Most people think the night sky is studded with millions of stars.  I try to make clear in this essay that our imaginations sometimes get the best of us; we can only see one or two thousand stars at any given time on a clear, dark night with the unaided eye. Follow through with this experiment to test your star-seeing ability.

How many stars can you see? Emphasis on the word you.

Here is a little experiment you can do to find out.

After even a quick look on a dark night it will be apparent that there are far more faint stars than there are bright ones.

Here is some background on how the brightness of stars is tallied, because the number of stars you can see surely depends on how faint a star you can see.

counting-stars-lis-150.png, Jan 2024

{Counting Stars. Copyright 2024 by Elisabeth Fritz-Mitchell.}

The brightness of stars is graded in magnitudes. The magnitude scale was established more than two thousand years ago, and in a slightly modified form is still used today.

Imagine that all the stars visible to the naked eye are sorted into six brightness bins, with the brightest stars in the fist bin and the faintest stars in the sixth.

Stars in adjacent bins differ in brightness by slightly more than a factor of 2.5. So, for example, a star in the third bin--a magnitude 3 star--is about 2.5 times brighter than a star in the fourth bin--a magnitude 4 star, and more than 2.5 times 2.5 = 6.25 times brighter than a magnitude 5 star.

The number of stars in each brightness bin is as follows:

Magnitude   Approx. Num.
======================== 
    1             15
    2             35
    3            130
    4            350
    5          1,100
    6          3,500
------------------------

The Big Dipper and the Little Dipper provide good vision-testing ground.

This well-known constellation consists of seven main, bright stars: three in its handle and four in its bowl.

The middle of the Big Dipper's three handle stars--the star that gives the Dipper's handle a little hitch--is called Mizar. Mizar is a mag. 2 star. So if you can see Mizar, you can see about 50 stars.

The star that joins the handle and the bowl of the Big Dipper is named Megrez. Megrez is a magnitude 3 star, so if you can see it, you can potentially see 180 stars.

Now glance back at Mizar and look closely. Mizar has a faint, very nearby companion, named Alcor. Alcor is pretty faint, but most people can see it. Alcor is a magnitude 4 star, so if you can spy it, you can see as many as 430 stars in all.

To see still fainter stars, shift your gaze to the Little Dipper.

The two stars that form the far end of the Big Dipper's bowl point the way. These two stars--called the pointer stars--point to the North Star.

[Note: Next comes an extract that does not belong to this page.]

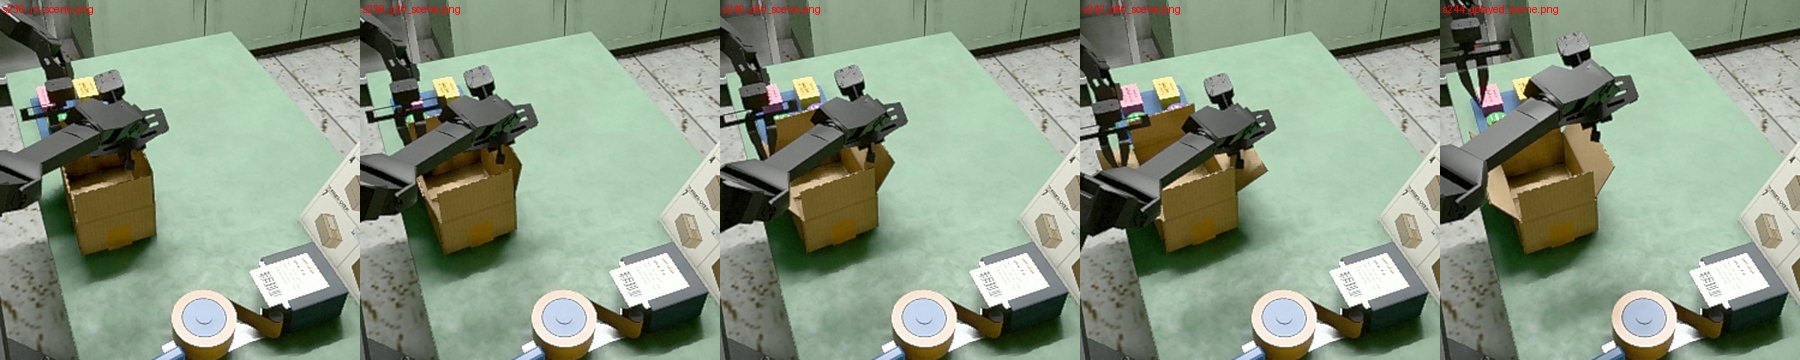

The North Star is the end-most star is the Little Dipper's handle.

The faintest Little Dipper star, which is sometimes called Alasco, is the bowl star just below the star that joins the bowl to the handle. Alasco is a magnitude 5 star, so if you can see it, you can see about 1,500 stars in total.

Now on a clear, dark night, the faintest stars most anyone can see with their eyes alone are magnitude 6 stars. There are literally thousands of them, so we'll have to leave our star counting experiment like this: If you can see stars that appear to be about two times fainter than Alasco, then all total, you can see about 4,000 stars.

Of course, you must remember, that at any given time you can see only half of the entire sky--the half that is above the horizon.

So 2,000 is a fair estimate for the number of stars you can see at any given time on a clear, dark night.

Is this more or less than you expected?